Most of these side effects were rated as mild to moderate. The digestive symptoms are worth noting because they’re significantly more common than with placebo, meaning they’re genuinely caused by the CBD rather than being coincidental.

CBD Can Interact With Anxiety Medications

This is one of the most important and overlooked considerations. CBD is processed by the same liver enzymes that break down many common medications. It inhibits several of these enzymes, which means other drugs can build up to higher-than-intended levels in your bloodstream.

If you take SSRIs, tricyclic antidepressants, or beta-blockers, CBD can increase their concentration in your body by slowing how quickly your liver clears them. For benzodiazepines like diazepam or lorazepam, CBD can similarly raise their levels, potentially intensifying both their effects and their side effects. This doesn’t necessarily mean you can’t use both, but it does mean the combination needs to be managed carefully, particularly if you’re on a stable dose of a psychiatric medication.

What the FDA Says

No CBD product is approved by the FDA for treating anxiety. The only FDA-approved CBD medication is prescribed for certain childhood seizure disorders. The FDA has explicitly warned companies against marketing CBD products with therapeutic claims for anxiety or other conditions, and it has issued warning letters to firms that do so. This doesn’t mean CBD doesn’t work for anxiety. It means no CBD product has gone through the formal approval process that would allow it to be legally sold as an anxiety treatment. The products available in stores and online are sold as supplements, not medications, and their quality, purity, and actual CBD content can vary widely.

Practical Considerations

The clinical evidence points to a few takeaways worth keeping in mind. If you’re going to try CBD for anxiety, the research suggests doses below 300 mg per day are unlikely to do much. Most over-the-counter CBD products contain 10 to 50 mg per serving, well below the threshold where clinical trials have found benefits. That gap between what’s sold and what’s been studied is significant.

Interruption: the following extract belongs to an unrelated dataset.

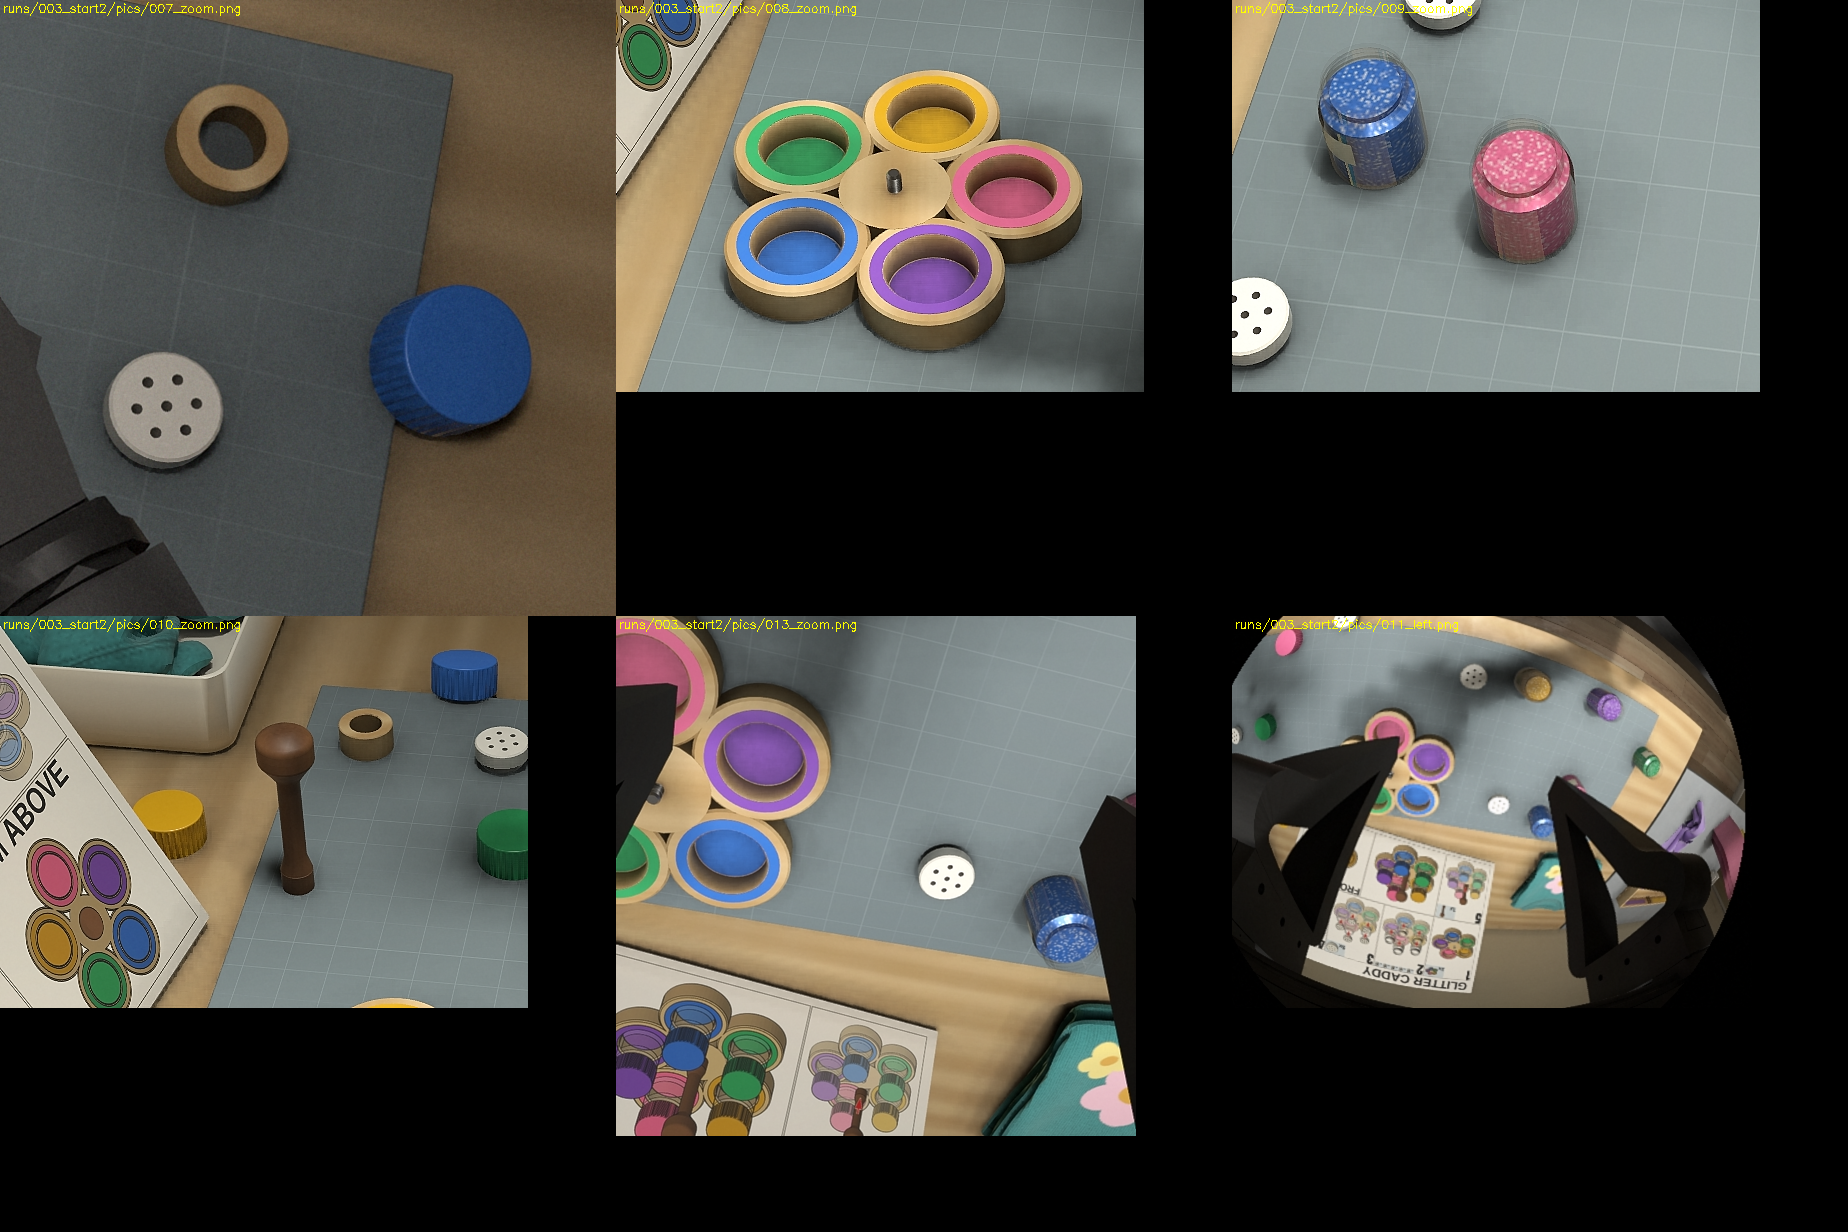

Full-spectrum products may give you more effect per milligram than pure CBD isolate. Look for products that provide third-party lab testing results, often called certificates of analysis, which verify the actual CBD content and screen for contaminants. Hemp seed oil alone, regardless of its nutritional value, will not address anxiety through the pathways that CBD does. If a product doesn’t list a specific milligram amount of CBD, it’s likely just seed oil with a misleading label.